Additional SQL Server features and topics not covered by specific categories
Yes. the lock resource is a hash, two different rows may get the same lock-resource value, and therefore with some bad luck, you can get blocking or even deadlocks with unrelated rows, because they have the same lock hash.

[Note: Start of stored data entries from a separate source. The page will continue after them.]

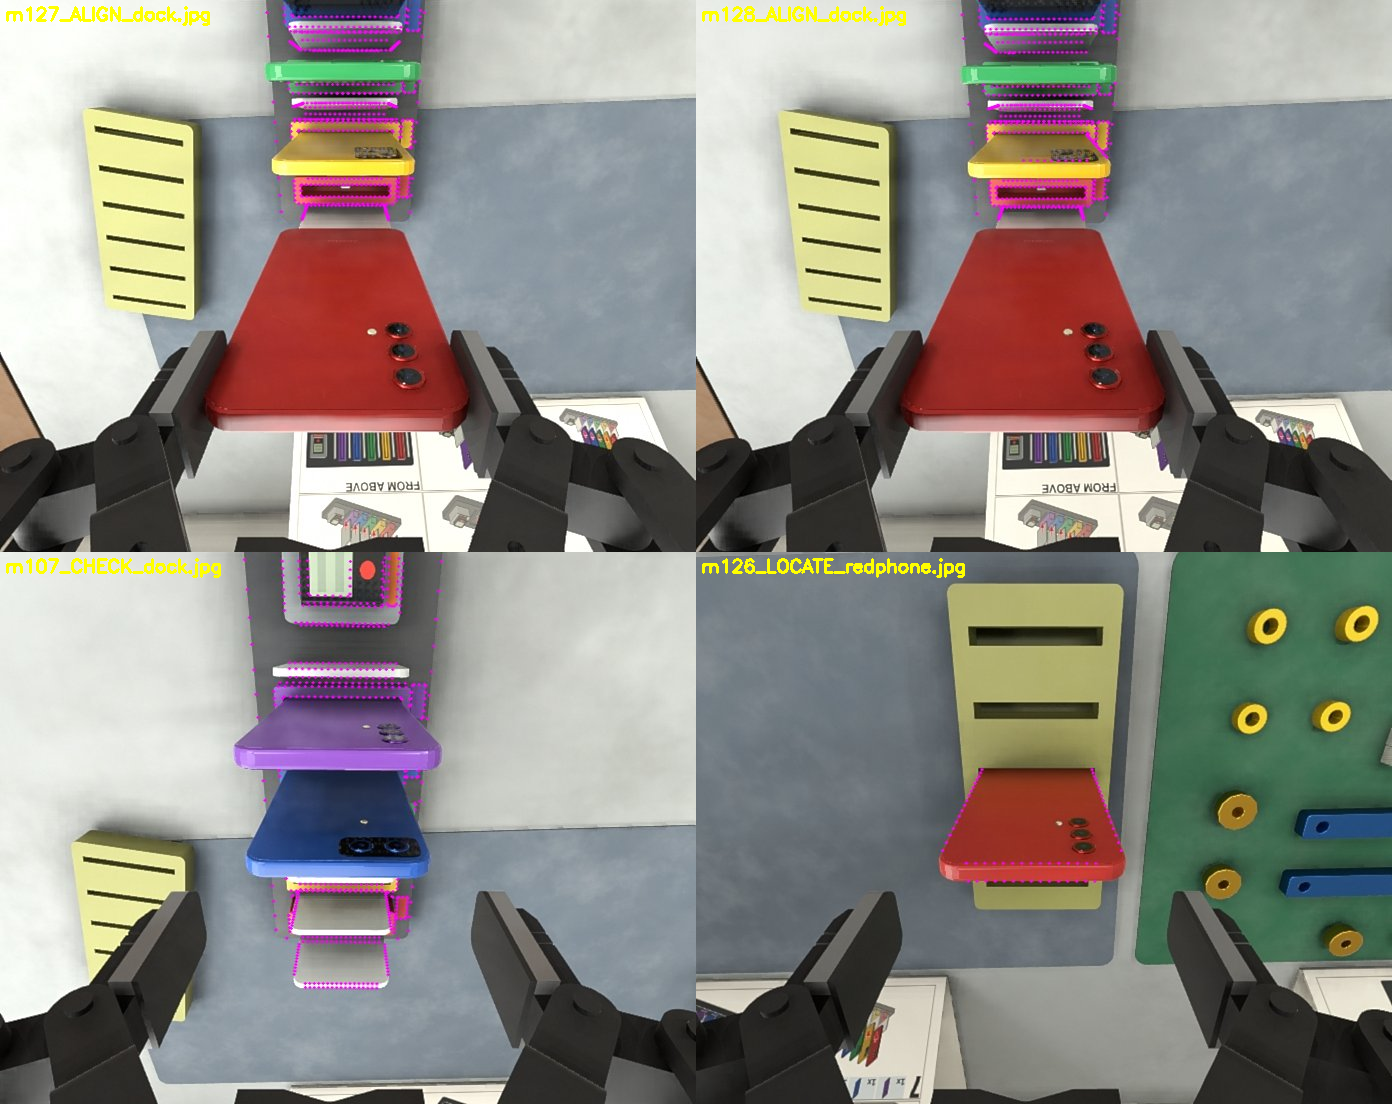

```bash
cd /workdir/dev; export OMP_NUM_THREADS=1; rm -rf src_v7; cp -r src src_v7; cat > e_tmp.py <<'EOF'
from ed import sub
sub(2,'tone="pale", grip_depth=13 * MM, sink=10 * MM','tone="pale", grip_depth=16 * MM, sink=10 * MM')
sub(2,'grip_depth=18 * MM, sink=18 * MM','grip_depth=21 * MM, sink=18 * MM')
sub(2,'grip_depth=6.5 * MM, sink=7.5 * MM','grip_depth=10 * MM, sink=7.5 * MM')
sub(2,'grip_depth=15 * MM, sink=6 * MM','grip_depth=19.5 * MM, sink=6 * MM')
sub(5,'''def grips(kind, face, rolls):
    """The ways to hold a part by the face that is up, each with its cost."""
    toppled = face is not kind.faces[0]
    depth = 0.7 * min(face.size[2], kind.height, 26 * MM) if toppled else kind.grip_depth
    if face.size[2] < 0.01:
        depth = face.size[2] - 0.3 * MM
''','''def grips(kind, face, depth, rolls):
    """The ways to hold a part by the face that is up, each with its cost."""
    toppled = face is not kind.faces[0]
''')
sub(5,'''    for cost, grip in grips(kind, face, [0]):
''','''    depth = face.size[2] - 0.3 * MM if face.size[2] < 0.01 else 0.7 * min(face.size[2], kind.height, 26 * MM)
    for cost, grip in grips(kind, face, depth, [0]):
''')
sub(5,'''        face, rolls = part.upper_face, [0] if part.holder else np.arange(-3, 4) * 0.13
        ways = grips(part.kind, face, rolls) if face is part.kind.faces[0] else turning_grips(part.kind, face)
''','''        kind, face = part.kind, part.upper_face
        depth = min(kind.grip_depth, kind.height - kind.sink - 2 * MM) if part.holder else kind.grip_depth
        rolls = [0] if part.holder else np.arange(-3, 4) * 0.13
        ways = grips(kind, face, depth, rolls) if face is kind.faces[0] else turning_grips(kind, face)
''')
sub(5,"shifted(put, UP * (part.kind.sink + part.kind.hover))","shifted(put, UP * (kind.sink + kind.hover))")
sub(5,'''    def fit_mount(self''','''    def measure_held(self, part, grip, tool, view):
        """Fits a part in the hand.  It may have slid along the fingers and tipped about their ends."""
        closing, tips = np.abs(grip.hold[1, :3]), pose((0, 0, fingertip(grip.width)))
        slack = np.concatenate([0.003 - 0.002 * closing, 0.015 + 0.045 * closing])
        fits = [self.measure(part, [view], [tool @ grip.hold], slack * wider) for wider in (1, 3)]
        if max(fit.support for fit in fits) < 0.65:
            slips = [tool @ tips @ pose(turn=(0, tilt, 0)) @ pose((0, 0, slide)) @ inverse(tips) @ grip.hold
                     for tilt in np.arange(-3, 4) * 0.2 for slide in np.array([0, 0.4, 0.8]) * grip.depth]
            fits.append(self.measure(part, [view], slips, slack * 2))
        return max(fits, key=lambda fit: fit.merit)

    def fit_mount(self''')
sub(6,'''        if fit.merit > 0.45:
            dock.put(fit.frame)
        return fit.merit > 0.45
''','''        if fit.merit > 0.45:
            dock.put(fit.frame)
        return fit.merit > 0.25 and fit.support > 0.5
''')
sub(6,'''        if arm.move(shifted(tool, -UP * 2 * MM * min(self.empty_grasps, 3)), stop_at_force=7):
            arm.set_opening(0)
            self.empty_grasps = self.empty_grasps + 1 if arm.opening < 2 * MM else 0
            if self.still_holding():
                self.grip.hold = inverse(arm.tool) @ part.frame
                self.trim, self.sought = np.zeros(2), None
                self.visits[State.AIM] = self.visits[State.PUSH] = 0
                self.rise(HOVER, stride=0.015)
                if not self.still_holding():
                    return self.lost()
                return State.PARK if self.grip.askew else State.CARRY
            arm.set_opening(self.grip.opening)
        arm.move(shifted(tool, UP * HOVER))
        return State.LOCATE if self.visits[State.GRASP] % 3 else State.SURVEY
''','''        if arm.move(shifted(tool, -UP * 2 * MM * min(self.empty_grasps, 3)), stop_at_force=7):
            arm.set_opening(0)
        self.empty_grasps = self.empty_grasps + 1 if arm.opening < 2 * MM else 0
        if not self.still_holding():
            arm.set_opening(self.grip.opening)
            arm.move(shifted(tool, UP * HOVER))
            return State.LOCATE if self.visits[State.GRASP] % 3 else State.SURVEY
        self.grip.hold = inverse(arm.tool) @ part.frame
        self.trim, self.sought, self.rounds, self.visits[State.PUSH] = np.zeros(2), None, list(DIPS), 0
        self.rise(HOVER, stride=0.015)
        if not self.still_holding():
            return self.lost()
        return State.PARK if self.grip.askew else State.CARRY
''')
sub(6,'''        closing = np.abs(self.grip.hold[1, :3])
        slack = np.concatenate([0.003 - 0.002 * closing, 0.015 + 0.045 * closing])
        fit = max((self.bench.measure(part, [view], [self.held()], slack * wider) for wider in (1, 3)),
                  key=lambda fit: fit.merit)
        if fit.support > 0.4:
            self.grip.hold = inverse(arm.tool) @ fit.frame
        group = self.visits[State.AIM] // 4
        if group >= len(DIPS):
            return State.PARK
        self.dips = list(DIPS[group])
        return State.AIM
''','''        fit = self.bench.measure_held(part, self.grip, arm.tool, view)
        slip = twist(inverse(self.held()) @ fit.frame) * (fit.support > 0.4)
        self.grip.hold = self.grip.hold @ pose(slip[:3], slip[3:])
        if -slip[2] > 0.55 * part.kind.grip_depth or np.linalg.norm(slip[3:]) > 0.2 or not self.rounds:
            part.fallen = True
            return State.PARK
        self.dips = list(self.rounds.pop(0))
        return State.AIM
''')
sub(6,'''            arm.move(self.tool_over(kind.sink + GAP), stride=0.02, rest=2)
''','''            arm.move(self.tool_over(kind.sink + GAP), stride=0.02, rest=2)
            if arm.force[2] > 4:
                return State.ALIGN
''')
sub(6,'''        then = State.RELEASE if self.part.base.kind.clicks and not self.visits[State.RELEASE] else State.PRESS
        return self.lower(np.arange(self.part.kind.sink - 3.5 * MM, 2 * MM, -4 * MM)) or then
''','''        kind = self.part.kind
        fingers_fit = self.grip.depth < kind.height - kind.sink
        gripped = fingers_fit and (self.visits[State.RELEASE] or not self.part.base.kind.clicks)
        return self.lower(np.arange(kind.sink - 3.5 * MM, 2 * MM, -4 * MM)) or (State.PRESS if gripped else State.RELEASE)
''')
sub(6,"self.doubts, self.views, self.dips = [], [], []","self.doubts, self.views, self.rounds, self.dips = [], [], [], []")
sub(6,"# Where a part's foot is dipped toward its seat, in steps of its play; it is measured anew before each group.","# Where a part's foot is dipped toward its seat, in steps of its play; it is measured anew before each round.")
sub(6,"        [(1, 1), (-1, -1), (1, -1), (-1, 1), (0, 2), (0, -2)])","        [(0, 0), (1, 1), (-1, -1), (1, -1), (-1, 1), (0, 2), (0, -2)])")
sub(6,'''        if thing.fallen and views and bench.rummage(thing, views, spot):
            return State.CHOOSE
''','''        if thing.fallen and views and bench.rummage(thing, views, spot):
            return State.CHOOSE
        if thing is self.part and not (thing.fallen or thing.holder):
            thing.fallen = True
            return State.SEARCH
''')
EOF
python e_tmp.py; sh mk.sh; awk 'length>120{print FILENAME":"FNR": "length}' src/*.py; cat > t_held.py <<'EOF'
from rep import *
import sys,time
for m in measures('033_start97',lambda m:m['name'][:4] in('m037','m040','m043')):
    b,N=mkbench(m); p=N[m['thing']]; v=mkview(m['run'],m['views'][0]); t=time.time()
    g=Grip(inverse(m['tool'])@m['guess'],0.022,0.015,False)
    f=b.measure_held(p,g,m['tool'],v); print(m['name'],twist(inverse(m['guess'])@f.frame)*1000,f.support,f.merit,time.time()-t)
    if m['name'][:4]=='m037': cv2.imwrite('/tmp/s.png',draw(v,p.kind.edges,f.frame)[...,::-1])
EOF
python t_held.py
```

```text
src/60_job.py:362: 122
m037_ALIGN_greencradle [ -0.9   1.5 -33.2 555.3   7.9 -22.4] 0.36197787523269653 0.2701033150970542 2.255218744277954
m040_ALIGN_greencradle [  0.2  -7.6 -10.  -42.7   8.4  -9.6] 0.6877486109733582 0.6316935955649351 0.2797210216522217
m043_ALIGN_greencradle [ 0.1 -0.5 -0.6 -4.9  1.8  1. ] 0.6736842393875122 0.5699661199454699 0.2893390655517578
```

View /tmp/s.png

However, it is not correct that the hash is computed from nvarchar values only. The lock hash is computed from the key values. Look at this:
CREATE TABLE nisse (Col1 nvarchar(20) NOT NULL,
Col2 nvarchar(20) NOT NULL,
Col3 date NOT NULL,
PRIMARY KEY(Col1, Col2, Col3))
go
INSERT nisse (Col1, Col2, Col3)
VALUES('AB123.12', '1', '2023-02-12'),
('AB123.1', '21', '2023-02-12'),
('AB123.1', '21', '2023-12-12')
go
SELECT *, %%LOCKRES%%
FROM nisse
go
DROP TABLE nisse
The rows with the same date indeed has the same lock resource because of the accident with the strings. But the row with a different date also has a different lock resource.
It is difficult to give advice how you should deal with your deadlocks, since I don't know about your application. But I as said, I think it takes a bit of bad luck to end up in this situation, and some trickery may be needed to work around it.